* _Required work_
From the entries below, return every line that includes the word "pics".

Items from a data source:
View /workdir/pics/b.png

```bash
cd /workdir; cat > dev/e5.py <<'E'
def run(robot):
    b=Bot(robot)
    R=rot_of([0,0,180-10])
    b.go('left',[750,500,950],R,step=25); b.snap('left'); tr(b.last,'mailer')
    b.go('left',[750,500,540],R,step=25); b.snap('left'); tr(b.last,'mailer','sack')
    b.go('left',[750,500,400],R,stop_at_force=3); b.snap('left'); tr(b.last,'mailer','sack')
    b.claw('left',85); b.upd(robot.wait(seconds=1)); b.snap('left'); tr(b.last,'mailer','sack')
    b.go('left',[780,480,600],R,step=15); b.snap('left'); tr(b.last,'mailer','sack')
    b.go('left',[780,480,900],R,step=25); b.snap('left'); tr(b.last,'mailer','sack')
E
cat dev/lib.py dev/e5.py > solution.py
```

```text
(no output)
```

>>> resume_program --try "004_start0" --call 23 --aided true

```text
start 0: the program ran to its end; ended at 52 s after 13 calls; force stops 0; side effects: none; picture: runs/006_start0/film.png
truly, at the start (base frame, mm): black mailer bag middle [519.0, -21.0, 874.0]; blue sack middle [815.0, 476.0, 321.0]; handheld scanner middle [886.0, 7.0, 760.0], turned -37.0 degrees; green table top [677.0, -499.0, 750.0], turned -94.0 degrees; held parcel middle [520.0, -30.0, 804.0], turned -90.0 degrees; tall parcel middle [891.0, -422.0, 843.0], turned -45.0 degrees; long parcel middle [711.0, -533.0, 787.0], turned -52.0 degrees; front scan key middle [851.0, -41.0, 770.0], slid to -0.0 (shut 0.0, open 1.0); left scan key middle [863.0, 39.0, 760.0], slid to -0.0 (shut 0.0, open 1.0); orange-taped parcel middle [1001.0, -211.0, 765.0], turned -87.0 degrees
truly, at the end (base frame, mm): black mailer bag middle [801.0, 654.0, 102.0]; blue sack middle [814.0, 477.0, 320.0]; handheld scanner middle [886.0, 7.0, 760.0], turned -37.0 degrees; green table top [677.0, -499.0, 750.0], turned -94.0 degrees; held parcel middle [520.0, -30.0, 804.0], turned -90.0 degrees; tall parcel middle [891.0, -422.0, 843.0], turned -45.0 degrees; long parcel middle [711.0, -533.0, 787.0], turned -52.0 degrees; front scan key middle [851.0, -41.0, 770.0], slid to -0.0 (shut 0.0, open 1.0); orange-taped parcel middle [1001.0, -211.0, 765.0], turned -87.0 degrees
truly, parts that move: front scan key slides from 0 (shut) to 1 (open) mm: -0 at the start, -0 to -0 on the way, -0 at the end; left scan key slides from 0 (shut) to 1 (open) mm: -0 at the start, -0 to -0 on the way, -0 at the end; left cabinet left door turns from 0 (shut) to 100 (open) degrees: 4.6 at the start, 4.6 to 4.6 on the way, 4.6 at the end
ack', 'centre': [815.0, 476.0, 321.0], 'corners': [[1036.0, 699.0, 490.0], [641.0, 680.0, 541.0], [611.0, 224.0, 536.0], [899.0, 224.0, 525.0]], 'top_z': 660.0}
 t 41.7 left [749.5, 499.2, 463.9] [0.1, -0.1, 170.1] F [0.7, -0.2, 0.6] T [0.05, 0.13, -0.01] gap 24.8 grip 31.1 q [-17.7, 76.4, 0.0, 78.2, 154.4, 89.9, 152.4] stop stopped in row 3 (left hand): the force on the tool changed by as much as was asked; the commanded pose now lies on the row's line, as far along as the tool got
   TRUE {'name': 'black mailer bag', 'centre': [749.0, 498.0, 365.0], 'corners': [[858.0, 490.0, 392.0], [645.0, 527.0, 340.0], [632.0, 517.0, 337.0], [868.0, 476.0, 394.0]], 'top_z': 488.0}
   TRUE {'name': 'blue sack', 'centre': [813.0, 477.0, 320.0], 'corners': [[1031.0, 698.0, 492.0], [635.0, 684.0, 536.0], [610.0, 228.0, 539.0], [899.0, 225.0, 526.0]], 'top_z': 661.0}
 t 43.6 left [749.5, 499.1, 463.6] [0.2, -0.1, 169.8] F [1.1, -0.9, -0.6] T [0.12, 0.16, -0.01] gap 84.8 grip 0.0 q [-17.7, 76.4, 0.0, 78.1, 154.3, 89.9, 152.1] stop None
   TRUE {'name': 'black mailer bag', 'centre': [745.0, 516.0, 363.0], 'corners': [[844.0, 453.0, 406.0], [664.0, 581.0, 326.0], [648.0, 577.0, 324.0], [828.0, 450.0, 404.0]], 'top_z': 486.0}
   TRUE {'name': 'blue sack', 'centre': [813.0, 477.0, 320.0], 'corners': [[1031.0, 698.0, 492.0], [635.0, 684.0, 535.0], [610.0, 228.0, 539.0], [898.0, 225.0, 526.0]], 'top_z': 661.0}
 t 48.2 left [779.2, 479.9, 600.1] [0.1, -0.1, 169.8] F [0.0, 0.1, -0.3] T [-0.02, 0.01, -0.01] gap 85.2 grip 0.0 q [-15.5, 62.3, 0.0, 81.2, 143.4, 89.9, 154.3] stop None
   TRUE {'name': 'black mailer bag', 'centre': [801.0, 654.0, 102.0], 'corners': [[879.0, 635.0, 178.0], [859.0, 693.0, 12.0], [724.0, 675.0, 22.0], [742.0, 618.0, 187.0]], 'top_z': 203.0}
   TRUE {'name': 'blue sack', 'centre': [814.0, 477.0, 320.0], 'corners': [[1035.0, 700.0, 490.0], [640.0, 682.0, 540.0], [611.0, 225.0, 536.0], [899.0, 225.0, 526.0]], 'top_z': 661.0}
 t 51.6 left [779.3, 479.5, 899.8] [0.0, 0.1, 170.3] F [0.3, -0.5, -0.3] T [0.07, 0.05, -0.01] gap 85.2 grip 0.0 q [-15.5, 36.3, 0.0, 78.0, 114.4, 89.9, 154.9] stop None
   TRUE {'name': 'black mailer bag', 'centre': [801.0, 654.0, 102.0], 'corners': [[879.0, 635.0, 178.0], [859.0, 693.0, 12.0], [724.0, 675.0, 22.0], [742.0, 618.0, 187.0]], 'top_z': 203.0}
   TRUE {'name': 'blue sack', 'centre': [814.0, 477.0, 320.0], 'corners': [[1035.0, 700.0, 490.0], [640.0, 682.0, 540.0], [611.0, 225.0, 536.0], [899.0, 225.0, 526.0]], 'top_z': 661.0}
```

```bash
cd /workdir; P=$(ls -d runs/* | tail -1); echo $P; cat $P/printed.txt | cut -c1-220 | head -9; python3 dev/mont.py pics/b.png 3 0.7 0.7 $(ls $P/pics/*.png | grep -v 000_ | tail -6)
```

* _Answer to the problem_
View /workdir/pics/b.png
cd /workdir; P=$(ls -d runs/* | tail -1); echo $P; cat $P/printed.txt | cut -c1-220 | head -9; python3 dev/mont.py pics/b.png 3 0.7 0.7 $(ls $P/pics/*.png | grep -v 000_ | tail -6)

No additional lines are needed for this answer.